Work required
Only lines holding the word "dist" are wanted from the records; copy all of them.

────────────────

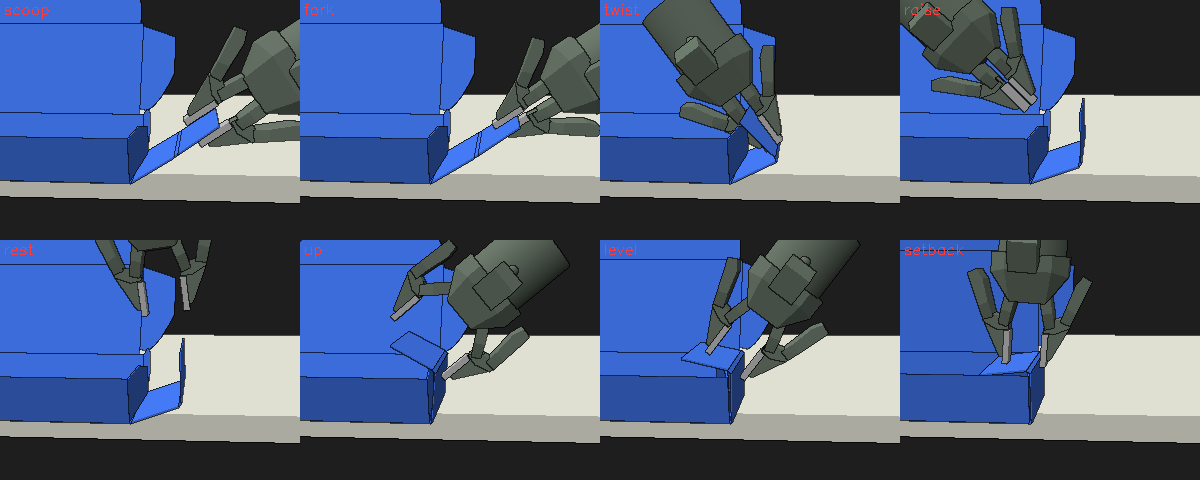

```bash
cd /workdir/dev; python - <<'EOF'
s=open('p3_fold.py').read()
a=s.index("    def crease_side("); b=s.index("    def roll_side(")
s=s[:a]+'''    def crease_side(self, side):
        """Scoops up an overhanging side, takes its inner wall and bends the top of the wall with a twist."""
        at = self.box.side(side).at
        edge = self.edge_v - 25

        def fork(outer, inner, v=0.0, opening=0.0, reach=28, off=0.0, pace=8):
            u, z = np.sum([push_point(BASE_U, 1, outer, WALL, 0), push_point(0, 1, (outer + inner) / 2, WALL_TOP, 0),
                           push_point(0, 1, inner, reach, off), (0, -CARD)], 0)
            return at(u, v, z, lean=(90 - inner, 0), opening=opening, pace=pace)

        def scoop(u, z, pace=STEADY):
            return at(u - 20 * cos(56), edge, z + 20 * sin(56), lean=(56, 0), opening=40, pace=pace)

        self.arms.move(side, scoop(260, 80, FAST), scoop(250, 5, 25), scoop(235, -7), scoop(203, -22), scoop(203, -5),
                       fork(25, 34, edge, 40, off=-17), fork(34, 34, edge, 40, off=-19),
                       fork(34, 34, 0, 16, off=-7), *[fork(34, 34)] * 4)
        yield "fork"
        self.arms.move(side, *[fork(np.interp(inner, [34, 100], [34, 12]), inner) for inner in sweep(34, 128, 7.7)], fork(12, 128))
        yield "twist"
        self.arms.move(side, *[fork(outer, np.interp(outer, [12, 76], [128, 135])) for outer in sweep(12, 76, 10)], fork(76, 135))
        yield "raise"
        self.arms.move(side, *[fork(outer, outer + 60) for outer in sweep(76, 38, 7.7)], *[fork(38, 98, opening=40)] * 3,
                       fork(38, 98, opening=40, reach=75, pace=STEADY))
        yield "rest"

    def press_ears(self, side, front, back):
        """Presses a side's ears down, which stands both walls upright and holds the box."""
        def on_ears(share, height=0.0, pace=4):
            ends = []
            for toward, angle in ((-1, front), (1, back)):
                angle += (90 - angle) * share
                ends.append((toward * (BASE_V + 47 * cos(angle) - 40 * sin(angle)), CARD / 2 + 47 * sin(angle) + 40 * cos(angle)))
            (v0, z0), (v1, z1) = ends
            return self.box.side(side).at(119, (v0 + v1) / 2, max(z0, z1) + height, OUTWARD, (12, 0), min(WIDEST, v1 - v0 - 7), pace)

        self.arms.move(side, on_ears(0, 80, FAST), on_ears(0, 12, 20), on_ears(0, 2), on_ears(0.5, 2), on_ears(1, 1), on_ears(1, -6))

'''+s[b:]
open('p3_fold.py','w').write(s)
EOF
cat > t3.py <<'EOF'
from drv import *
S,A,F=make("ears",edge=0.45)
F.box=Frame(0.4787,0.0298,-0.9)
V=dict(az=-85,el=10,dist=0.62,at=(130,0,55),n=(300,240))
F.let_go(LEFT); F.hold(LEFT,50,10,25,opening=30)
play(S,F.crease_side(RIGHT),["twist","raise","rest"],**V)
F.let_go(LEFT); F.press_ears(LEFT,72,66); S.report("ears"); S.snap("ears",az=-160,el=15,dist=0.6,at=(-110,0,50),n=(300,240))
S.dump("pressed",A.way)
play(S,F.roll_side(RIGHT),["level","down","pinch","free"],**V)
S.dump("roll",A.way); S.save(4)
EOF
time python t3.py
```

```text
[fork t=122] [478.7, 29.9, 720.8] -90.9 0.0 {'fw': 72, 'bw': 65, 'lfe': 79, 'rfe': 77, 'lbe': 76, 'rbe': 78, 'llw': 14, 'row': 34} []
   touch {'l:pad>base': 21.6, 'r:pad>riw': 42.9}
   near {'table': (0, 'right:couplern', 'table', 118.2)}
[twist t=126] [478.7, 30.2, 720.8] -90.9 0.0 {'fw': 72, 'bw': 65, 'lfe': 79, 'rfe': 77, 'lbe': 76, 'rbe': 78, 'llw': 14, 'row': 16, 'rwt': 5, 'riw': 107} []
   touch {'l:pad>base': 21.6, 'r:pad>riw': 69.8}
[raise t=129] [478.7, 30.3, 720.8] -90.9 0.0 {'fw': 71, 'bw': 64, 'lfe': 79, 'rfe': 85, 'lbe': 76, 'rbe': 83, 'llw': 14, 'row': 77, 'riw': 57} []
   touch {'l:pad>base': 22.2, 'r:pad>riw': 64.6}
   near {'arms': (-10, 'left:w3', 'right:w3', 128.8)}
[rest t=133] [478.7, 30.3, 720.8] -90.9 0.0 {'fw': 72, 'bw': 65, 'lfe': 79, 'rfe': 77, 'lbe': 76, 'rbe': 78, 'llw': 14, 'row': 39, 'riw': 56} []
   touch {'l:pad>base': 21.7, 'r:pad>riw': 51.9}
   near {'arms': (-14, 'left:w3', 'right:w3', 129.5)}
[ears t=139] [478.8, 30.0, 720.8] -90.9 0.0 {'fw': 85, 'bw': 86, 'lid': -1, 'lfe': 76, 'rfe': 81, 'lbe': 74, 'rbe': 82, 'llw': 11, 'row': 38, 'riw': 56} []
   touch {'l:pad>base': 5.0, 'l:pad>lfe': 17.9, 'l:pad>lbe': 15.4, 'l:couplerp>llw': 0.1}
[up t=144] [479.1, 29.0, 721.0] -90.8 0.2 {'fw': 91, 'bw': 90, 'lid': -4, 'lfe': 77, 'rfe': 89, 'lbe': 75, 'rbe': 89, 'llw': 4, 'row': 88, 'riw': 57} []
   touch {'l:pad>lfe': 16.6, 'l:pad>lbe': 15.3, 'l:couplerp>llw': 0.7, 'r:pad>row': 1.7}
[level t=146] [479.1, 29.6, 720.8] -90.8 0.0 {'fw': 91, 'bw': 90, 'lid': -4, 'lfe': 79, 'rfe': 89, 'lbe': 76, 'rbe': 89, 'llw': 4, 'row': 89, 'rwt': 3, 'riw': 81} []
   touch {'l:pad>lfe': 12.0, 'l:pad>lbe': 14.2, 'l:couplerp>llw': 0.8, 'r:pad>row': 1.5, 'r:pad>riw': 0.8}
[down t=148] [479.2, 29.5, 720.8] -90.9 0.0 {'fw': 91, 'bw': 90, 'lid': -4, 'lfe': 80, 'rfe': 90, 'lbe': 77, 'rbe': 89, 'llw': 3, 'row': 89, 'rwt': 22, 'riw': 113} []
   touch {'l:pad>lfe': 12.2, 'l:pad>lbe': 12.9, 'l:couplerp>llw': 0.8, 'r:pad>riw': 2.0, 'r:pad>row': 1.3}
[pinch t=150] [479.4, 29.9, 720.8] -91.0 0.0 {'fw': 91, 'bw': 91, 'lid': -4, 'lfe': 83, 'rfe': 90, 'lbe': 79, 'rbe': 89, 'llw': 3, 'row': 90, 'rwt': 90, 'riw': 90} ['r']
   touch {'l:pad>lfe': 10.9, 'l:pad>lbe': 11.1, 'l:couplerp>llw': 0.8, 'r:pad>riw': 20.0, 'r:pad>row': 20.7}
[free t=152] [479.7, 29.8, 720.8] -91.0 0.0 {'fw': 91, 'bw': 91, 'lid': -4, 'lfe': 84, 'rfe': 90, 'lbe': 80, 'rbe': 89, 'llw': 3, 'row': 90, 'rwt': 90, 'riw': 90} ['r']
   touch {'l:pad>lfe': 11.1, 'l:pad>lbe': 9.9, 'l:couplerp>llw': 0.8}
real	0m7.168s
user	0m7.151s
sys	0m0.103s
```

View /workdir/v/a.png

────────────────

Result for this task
V=dict(az=-85,el=10,dist=0.62,at=(130,0,55),n=(300,240))
F.let_go(LEFT); F.press_ears(LEFT,72,66); S.report("ears"); S.snap("ears",az=-160,el=15,dist=0.6,at=(-110,0,50),n=(300,240))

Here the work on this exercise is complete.